Fortunately, none of us reading this have had to live through the terrible centuries and decades where there were corrupt popes engaging in immorality, selling church offices, and carrying out military adventures. We have been blessed in our lifetimes by solid popes, some of whom have been canonized. We are not, then, a generation dealing with profligate popes, but we are dealing with serious confusion in the Church over doctrinal and moral matters of the utmost importance. This confusion sometimes seems to be emanating now also from Rome. It isn’t that heretical doctrine is being formally taught, but confusing and ambiguous documents, informal comments, and perplexing events and actions seem to regularly muddy the waters on what exactly the pope or a particular synod of bishops might actually be attempting to communicate and what we are still supposed to believe as Catholics. This has left national bishops’ conferences and individual cardinals and bishops openly disagreeing, sometimes in very disagreeable ways, about how to interpret these documents, comments, and actions. Along with these confusing statements and actions, there is good solid teaching that is clearly in continuity with the Deposit of Faith, but how to put the two streams together is often quite a puzzle.  

Here I need to say something about my approach to evaluating the role of Pope Francis in analyzing the widespread confusion and ambiguity. Like many people, when Pope Francis was first elected, I was thrilled by his fresh approach to the trappings of the papacy. I loved that he decided to live in the Vatican guesthouse, that he dressed simply and even used inexpensive cars to travel in. I even responded positively to his repeated exhortations about not being afraid “to make a mess.” I, for the most part, really liked Evangelii Gaudium, his apostolic exhortation following upon the 2012 Synod of Bishops on the New Evangelization, even though it was rather silent on the eternal consequences of unrepented serious sin. I had been appointed by Pope Benedict as a theological consultant to that synod and was there for its entirety. Even though his apostolic exhortation Evangelii Gaudium broke with tradition and wasn’t really an elaboration of the final approved propositions from the synod (Pope Francis wasn’t at the synod), it had many wonderful things in it, and I assign it and teach it in my classes at the seminary.  

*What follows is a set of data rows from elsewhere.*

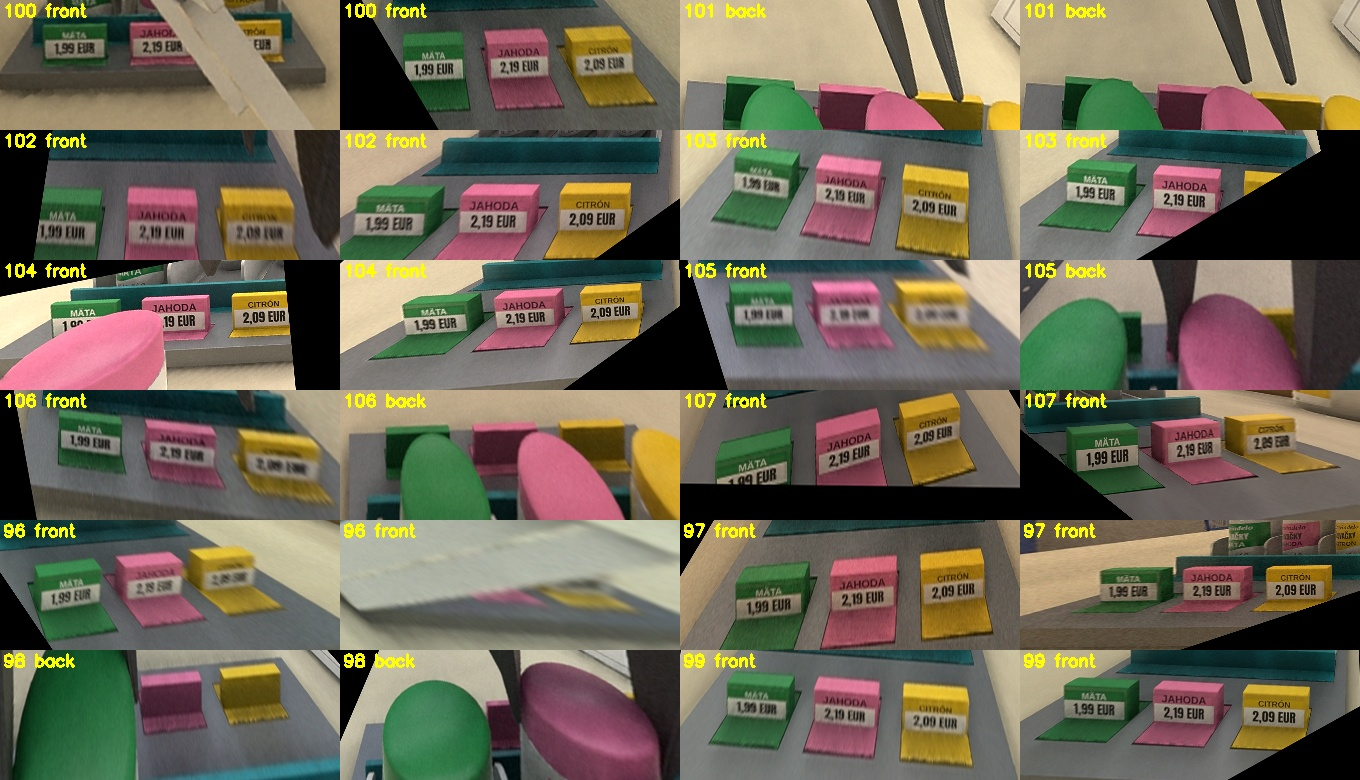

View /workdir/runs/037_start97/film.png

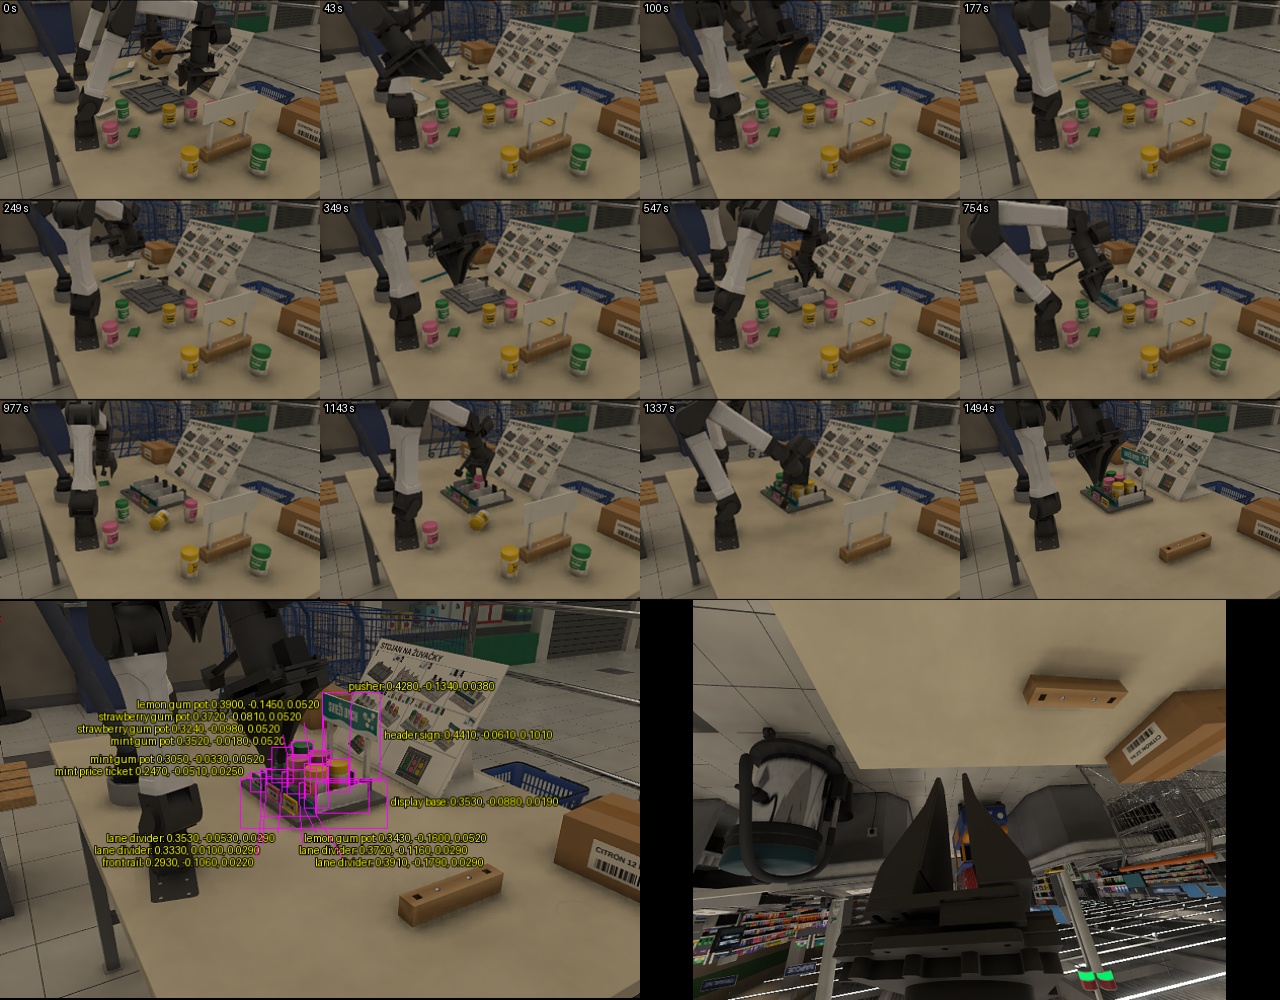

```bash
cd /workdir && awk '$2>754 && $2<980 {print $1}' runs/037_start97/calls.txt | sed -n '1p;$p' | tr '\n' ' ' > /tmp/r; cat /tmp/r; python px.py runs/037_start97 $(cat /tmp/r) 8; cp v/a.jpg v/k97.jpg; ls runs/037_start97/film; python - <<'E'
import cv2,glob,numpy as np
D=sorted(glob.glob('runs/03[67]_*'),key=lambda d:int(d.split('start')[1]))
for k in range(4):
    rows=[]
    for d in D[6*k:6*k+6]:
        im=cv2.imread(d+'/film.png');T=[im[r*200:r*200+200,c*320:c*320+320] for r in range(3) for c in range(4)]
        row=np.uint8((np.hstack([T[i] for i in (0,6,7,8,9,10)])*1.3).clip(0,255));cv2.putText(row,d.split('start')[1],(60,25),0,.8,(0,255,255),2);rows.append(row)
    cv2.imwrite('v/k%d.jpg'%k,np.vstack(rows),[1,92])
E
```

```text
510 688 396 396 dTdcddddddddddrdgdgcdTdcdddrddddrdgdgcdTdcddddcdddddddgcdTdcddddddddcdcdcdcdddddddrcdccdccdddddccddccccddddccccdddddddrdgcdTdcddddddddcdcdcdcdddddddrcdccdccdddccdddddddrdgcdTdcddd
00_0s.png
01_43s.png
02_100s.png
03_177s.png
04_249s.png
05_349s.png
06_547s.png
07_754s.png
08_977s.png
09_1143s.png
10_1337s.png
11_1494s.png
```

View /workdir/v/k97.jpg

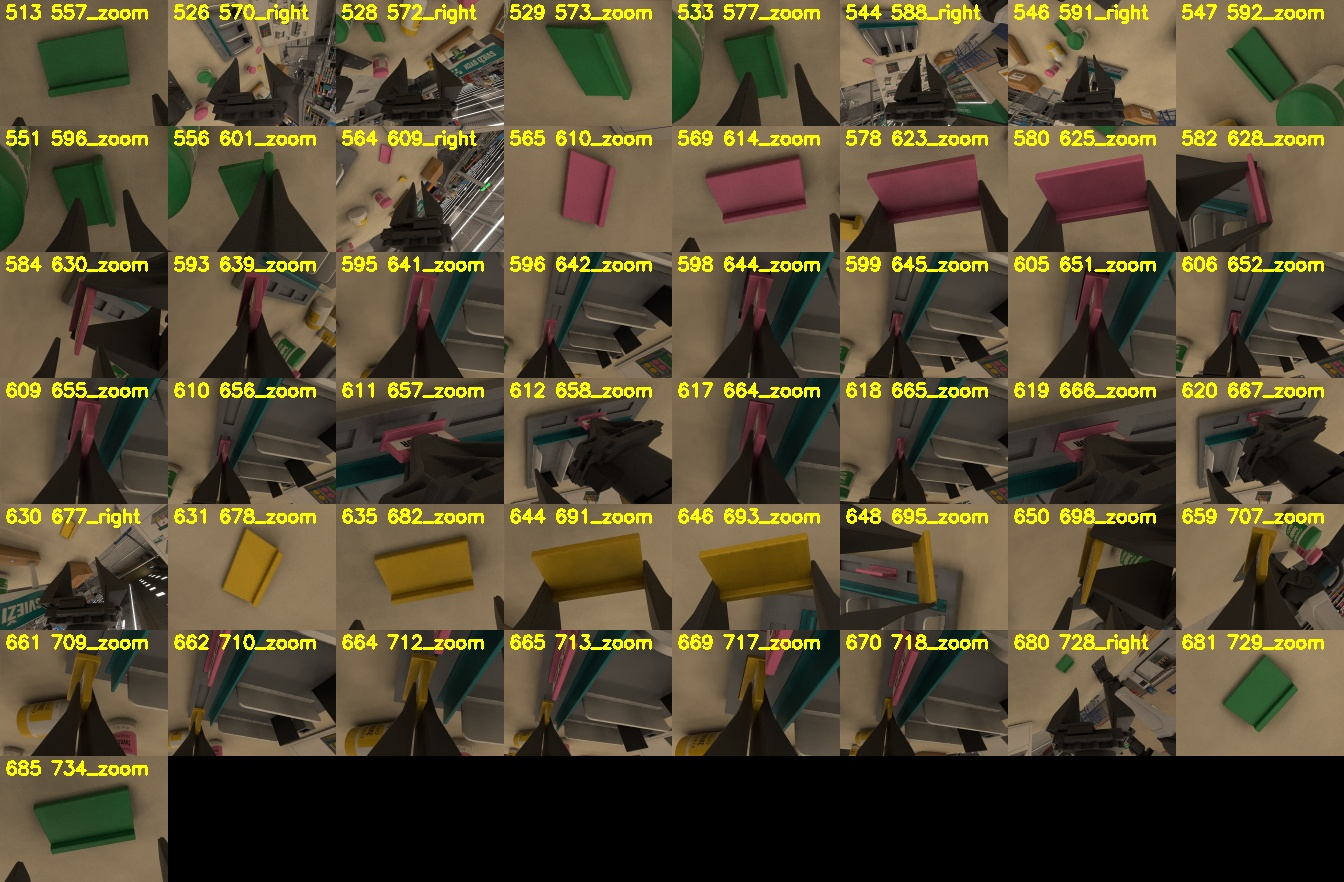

However, as time went on, and particularly after the intense battles at the two Synods on the Family and the publication of Amoris Laetitia, it became clear that there was a serious ambiguity in the document that many thought opened a pathway for divorced and remarried people to be allowed to “move beyond” their first marriage(s) and receive communion in good faith, without submitting the opinion of whether their first marriage(s) were valid or not to the judgment of the Church by petitioning for an annulment. 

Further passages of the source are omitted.